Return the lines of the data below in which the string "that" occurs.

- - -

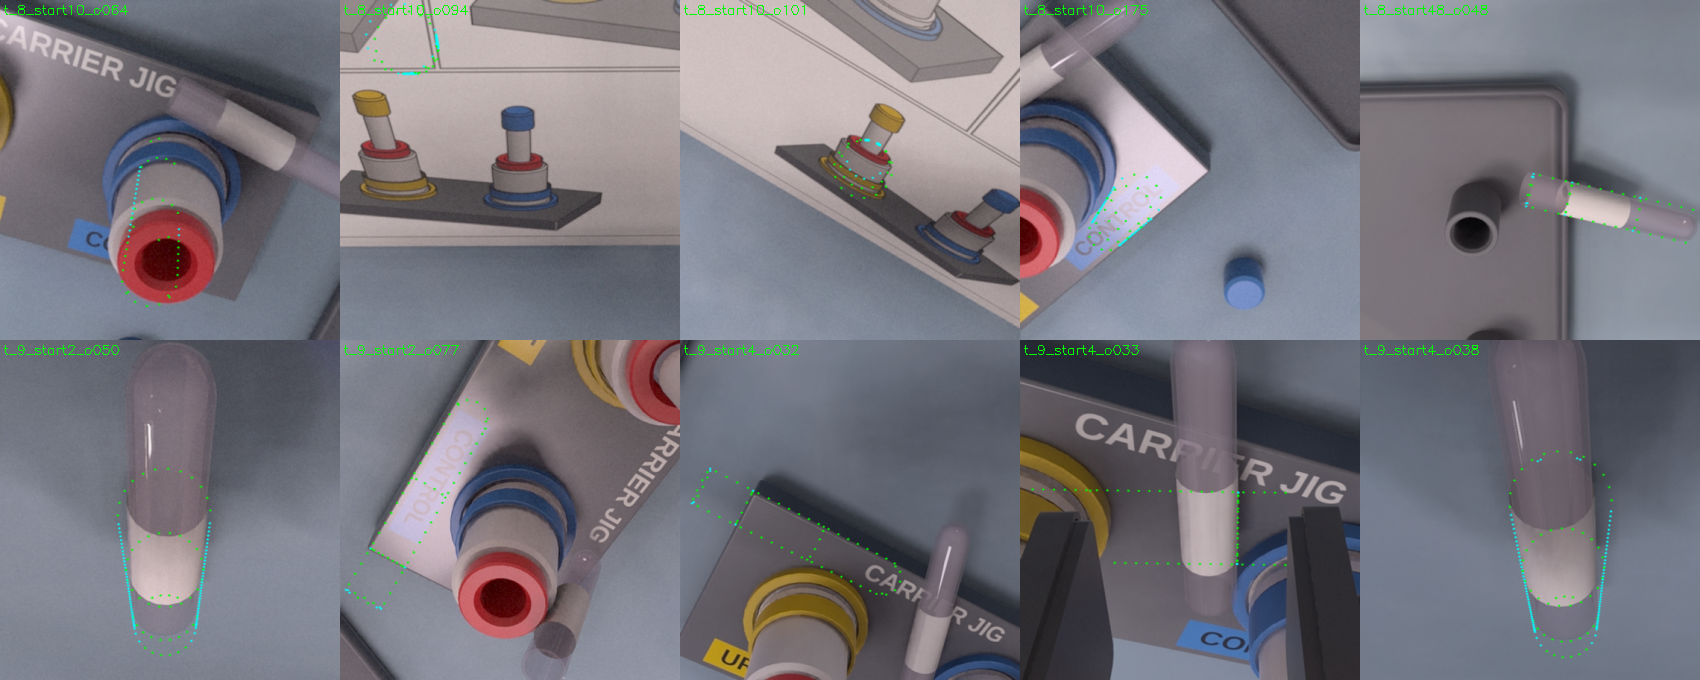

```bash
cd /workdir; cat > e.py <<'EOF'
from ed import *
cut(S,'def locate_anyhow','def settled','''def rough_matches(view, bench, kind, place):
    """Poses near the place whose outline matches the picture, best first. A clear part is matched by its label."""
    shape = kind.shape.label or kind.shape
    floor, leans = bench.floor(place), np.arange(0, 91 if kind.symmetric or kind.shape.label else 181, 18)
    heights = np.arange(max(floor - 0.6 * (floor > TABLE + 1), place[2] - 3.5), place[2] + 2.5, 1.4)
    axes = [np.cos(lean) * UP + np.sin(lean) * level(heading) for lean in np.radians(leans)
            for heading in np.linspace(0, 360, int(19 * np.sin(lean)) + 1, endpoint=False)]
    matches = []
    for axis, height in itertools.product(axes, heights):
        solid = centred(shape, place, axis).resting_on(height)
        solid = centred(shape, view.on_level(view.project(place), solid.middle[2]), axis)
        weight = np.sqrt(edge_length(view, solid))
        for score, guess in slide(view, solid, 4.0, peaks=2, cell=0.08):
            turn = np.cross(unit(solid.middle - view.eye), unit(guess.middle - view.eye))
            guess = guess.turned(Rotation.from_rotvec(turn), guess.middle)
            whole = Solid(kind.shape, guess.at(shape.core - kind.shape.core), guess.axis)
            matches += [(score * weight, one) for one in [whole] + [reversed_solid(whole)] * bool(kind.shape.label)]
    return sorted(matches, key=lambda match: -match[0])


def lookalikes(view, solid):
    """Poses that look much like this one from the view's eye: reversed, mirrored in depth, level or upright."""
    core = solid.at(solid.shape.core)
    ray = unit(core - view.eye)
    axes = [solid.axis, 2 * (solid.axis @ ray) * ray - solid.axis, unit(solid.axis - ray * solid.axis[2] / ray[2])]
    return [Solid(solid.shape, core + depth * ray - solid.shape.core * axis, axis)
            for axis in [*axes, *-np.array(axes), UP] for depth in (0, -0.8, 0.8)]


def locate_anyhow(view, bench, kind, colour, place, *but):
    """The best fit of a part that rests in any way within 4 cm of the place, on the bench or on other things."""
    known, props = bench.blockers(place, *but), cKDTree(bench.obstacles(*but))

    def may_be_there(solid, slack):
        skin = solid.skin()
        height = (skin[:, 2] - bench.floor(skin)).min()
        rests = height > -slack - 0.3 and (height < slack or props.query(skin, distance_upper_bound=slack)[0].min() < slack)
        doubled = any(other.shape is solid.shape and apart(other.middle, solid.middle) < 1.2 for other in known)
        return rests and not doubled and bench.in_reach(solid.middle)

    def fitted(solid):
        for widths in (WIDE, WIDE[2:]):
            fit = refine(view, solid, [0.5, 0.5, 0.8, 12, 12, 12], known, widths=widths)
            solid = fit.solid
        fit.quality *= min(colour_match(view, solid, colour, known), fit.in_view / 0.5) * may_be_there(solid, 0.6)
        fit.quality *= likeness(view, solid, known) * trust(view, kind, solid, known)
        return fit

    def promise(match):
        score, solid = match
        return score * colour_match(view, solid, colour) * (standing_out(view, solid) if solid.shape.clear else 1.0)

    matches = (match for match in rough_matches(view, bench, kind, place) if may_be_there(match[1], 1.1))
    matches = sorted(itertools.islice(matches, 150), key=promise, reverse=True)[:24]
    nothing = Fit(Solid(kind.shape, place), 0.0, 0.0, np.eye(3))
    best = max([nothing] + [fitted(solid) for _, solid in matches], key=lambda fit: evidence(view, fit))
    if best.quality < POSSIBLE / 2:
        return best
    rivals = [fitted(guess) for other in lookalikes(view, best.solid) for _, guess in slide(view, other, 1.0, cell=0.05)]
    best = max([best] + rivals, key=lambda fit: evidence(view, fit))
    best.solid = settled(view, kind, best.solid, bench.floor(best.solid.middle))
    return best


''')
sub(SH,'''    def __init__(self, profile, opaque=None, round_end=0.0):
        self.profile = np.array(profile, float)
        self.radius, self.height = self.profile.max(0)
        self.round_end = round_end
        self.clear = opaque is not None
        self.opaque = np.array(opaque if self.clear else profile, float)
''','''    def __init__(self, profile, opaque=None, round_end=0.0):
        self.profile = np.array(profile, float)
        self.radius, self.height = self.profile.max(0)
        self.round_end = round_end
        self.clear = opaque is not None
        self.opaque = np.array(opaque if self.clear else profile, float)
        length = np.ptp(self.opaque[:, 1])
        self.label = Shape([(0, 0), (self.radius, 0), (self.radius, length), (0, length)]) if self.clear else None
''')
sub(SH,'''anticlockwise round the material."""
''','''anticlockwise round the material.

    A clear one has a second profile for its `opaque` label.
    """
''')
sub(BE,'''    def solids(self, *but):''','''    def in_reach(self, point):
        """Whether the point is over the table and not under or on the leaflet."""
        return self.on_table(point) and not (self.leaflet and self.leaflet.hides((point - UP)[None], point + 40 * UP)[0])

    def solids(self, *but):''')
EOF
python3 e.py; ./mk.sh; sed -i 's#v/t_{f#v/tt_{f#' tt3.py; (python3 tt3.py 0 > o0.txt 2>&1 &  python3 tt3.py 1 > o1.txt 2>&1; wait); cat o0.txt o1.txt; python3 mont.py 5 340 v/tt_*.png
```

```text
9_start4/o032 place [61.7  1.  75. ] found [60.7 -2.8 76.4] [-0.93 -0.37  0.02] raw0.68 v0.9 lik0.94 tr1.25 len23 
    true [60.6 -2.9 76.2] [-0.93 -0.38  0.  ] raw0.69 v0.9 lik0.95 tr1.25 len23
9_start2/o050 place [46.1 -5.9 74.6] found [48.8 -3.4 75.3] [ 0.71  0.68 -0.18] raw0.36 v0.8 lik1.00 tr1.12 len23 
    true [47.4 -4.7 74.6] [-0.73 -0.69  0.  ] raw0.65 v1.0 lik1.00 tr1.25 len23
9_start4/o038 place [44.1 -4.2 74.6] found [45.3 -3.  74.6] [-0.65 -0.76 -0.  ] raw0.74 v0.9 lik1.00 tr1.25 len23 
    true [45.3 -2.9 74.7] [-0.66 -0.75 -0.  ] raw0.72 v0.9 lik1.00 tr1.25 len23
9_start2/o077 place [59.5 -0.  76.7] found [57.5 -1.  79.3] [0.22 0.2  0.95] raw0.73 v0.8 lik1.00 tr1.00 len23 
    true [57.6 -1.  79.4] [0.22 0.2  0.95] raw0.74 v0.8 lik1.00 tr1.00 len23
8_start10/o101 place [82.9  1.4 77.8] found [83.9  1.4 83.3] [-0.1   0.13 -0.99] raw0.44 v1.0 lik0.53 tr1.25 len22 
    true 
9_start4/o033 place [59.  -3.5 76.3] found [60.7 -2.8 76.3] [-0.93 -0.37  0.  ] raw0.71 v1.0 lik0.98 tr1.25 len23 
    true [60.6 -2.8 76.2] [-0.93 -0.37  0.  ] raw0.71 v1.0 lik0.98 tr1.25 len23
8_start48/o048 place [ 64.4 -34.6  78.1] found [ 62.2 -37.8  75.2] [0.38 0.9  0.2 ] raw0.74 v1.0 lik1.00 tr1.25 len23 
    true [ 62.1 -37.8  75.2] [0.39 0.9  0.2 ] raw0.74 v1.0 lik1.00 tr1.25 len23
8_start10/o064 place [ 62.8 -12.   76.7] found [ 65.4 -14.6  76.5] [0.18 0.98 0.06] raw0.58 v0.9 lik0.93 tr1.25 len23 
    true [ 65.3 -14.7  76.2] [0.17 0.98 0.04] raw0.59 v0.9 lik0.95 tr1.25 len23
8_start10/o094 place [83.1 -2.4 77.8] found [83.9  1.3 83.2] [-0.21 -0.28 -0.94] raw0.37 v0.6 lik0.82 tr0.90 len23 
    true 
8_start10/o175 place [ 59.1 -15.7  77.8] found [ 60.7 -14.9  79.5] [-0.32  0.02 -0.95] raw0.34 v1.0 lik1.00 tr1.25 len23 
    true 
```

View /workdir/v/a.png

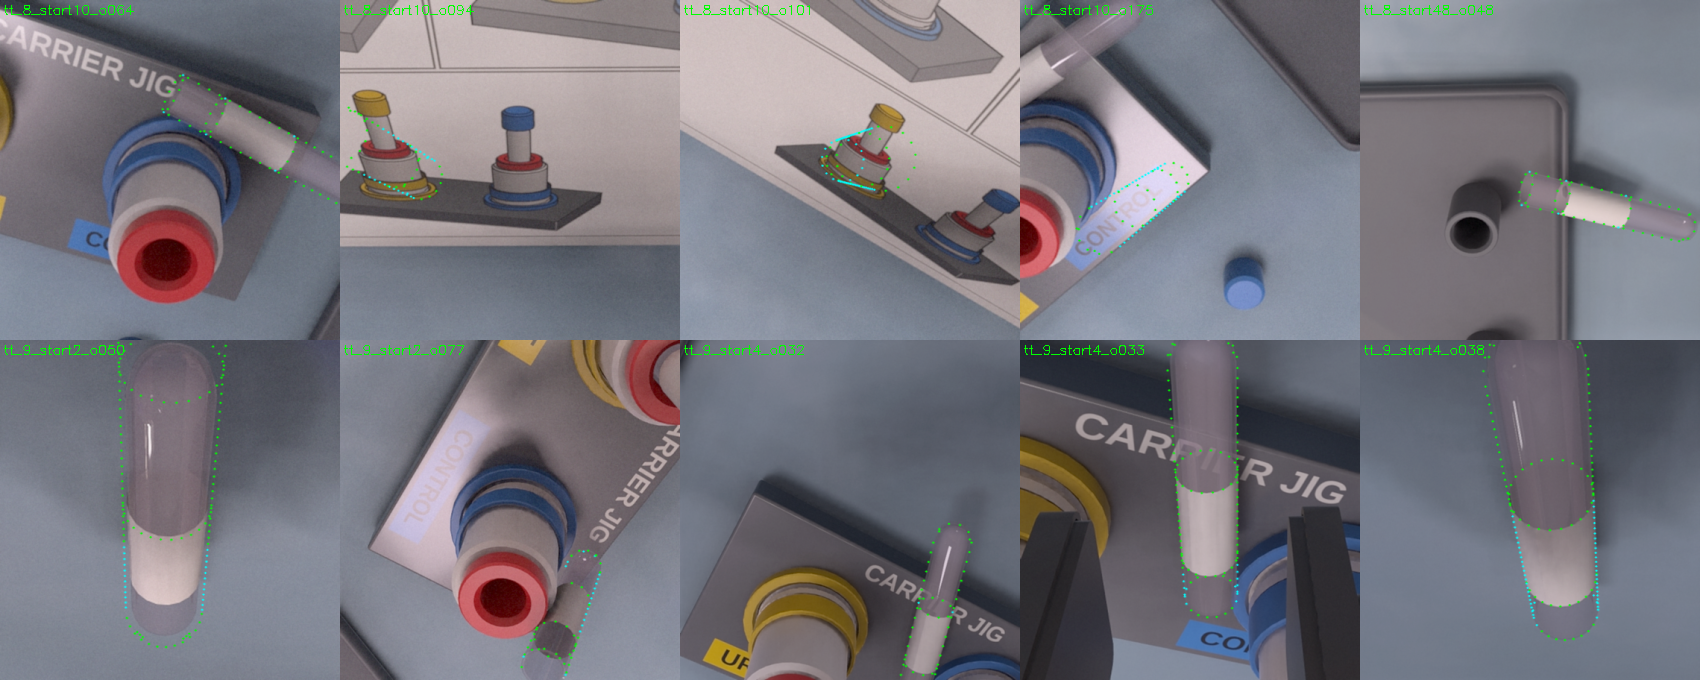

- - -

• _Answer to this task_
    """Poses that look much like this one from the view's eye: reversed, mirrored in depth, level or upright."""
    """The best fit of a part that rests in any way within 4 cm of the place, on the bench or on other things."""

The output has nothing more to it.